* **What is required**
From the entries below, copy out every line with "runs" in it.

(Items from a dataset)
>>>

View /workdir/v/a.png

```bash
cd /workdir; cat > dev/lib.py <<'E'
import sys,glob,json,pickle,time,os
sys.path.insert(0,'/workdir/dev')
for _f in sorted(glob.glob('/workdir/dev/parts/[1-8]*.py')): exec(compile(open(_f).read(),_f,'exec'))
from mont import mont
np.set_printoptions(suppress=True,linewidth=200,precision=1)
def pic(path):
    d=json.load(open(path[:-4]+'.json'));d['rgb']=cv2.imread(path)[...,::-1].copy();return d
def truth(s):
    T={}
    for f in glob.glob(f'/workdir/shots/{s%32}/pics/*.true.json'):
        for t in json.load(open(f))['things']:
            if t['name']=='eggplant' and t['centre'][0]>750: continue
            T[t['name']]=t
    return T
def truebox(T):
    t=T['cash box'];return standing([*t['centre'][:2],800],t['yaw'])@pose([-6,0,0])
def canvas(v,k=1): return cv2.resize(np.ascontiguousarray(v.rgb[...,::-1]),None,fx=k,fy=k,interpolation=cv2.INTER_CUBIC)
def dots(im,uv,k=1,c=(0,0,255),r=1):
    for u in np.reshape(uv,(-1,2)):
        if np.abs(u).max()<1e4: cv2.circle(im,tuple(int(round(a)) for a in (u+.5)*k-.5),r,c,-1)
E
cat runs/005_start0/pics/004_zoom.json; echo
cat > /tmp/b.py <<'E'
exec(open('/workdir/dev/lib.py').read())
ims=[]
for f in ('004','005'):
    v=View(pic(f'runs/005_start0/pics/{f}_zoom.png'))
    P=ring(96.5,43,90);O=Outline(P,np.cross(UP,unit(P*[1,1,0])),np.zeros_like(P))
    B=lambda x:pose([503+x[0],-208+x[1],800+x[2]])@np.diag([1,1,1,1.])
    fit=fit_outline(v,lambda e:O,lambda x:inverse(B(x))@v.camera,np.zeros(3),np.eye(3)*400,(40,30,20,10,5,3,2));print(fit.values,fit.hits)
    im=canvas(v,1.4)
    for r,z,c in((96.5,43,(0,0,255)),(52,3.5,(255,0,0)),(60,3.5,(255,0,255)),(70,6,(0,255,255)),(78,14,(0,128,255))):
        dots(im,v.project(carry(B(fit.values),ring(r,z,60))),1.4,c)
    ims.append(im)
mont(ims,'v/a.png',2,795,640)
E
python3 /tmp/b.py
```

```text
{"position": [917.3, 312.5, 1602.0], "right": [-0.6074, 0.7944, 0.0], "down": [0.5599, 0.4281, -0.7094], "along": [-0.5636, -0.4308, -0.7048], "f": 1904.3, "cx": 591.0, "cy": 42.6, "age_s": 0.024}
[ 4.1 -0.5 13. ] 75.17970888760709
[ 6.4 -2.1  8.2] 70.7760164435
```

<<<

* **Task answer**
cat runs/005_start0/pics/004_zoom.json; echo
    v=View(pic(f'runs/005_start0/pics/{f}_zoom.png'))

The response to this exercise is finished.